According to the Harvard research, a virus, fungus or bacterium that gets into the brain passes through the blood-brain barrier, a membrane that becomes leaky as people age. The brain’s defenses rush in to stop this invasion by making a sticky cage out of proteins called beta amyloids. The virus or whatever is invading, becomes trapped in this cage and dies. What is left behind is the cage, which forms the plaque that identifies Alzheimer’s.
The group was able to confirm this hypothesis by using neurons growing in petri dishes, as well as in yeast, flies, roundworms and mice. There is plenty of work and research to be done to further these same tests in humans, but plans and funding are currently in the works, focusing on a multicenter project that will examine human brains.
Scientists and doctors are intrigued at the study and its results, and have lauded its efforts. “It’s interesting and provocative,” said Dr. Michael W. Weiner, a radiology professor at the University of California, San Francisco, and principal investigator of the Alzheimer’s Disease Neuroimaging Initiative.
The study began when Dr. Robert Moir, of the Harvard Medical School and Massachusetts General Hospital, had an idea regarding the function of amyloid proteins, which are normal brain proteins that have puzzled scientists as to what role they played.
The proteins were originally thought to be just waste matter that accumulated in the brain with age, but Moir noticed that they looked similar to proteins in the immune system. In other parts of the body, the same proteins trap harmful microbes and white blood cells come to clean everything up. Moir thought the amyloids might be a part of this process.
Moir collaborated with Dr. Rudolph Tanzi, also from the Harvard Medical School and Massachusetts General Hospital, in a study funded by the National Institutes of Health and the Cure Alzheimer’s Fund. The goal was to see if amyloid proteins trapped microbes in living animals and if mice that did not have amyloid proteins were more likely to be infected by diseases that amyloids could have prevented.
Following the experiments conducted, Moir and Tanzi had their answers: affirmative. For years, scientists have looked at the plaque in Alzheimer’s patients’ brains as some sort of trash, but few ever bothered to look into other explanations.
Dr. Samuel Gandy, a neurology and psychiatry professor at the Icahn School of Medicine at Mount Sinai Hospital in New York, says that there has been a long and convincing body of research that explains how Alzheimer’s happens. There were a few clues that something else was going on, but they did not make sense.
Weiner points out an example: there were reports that Alzheimer’s patients had higher levels of antibodies to herpes compared to people who did not have the disease. “The suggestion that herpes was causative seemed a bit far-fetched,” Weiner said.
This new study, Gandy and Weiner say, provides what could be the better explanation. Another research conducted by Dr.
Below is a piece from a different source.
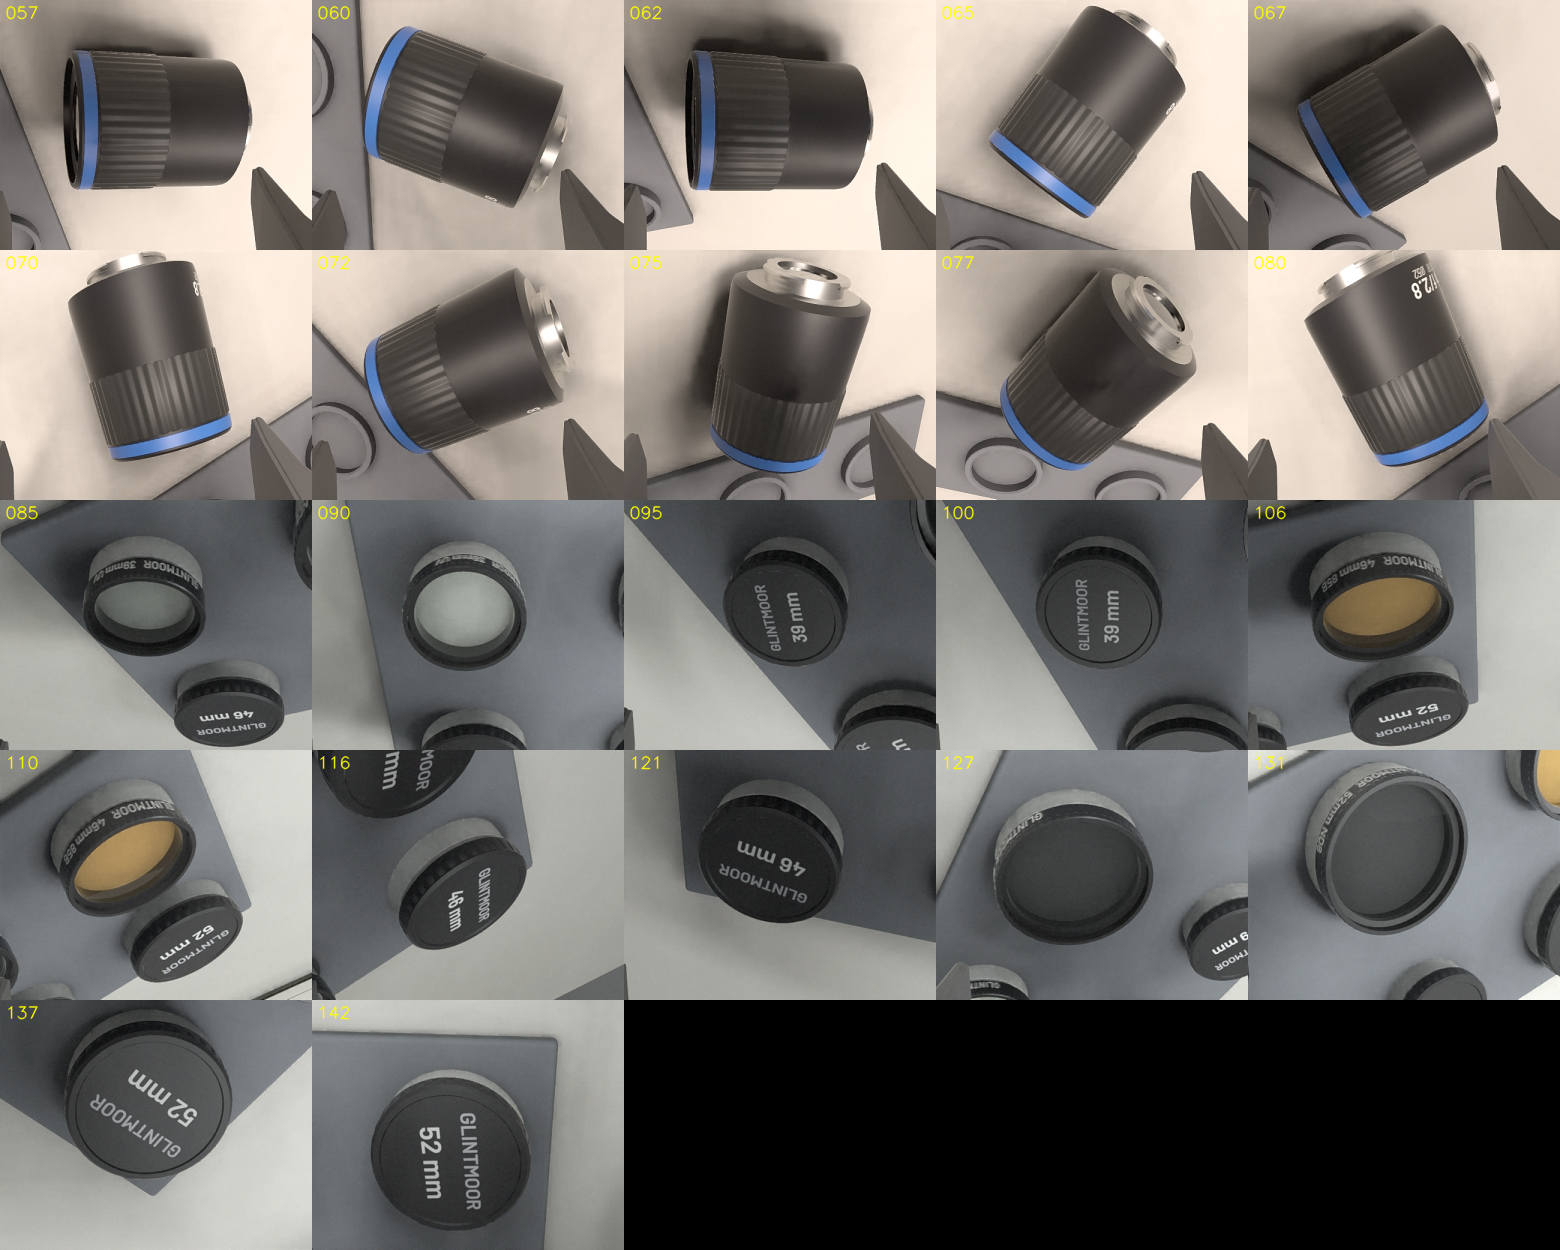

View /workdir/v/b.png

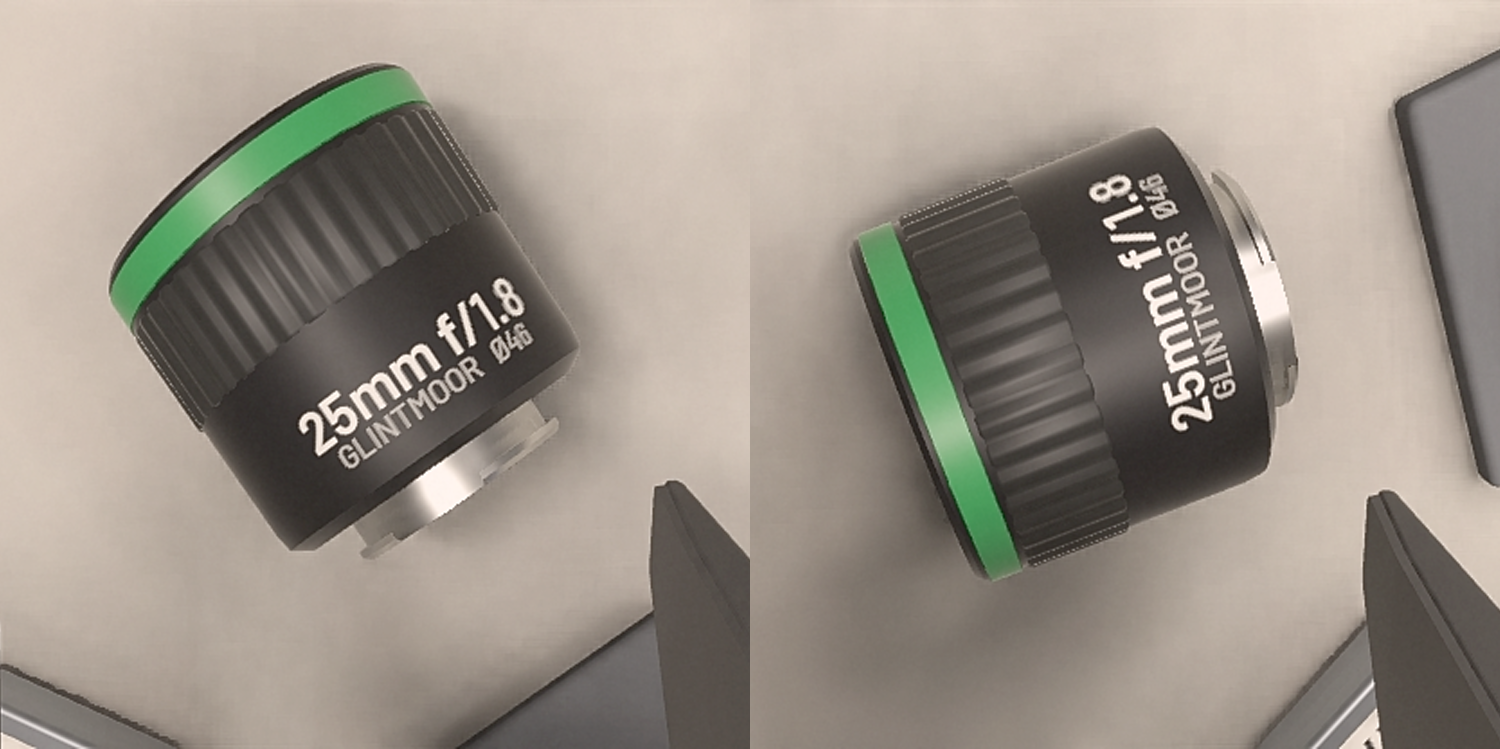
Berislav Zlokovic, the director of the Zilkha Neurogenetic Institute at the University of Southern California, focusing on the blood-brain barrier also fits well with this new hypothesis.
Of course, this is still all hypothetical and there is more to Alzheimer’s than just the immune system, and plenty of questions to be answered regarding the disease, such as why people who have a mutated gene develop Alzheimer’s at an early age, and why not everyone who has had a brain infection develops this degenerative disease.
The Harvard researchers have a long way to go. The Cure Alzheimer’s Fund is taking a “big, second step,” according to Tanzi, by starting a large-scale project that will use gene sequencing technology to look for microbes in Alzheimer’s patients’ brains and those who don’t have the disease. Researchers will also look for microbes in plaques in human brains.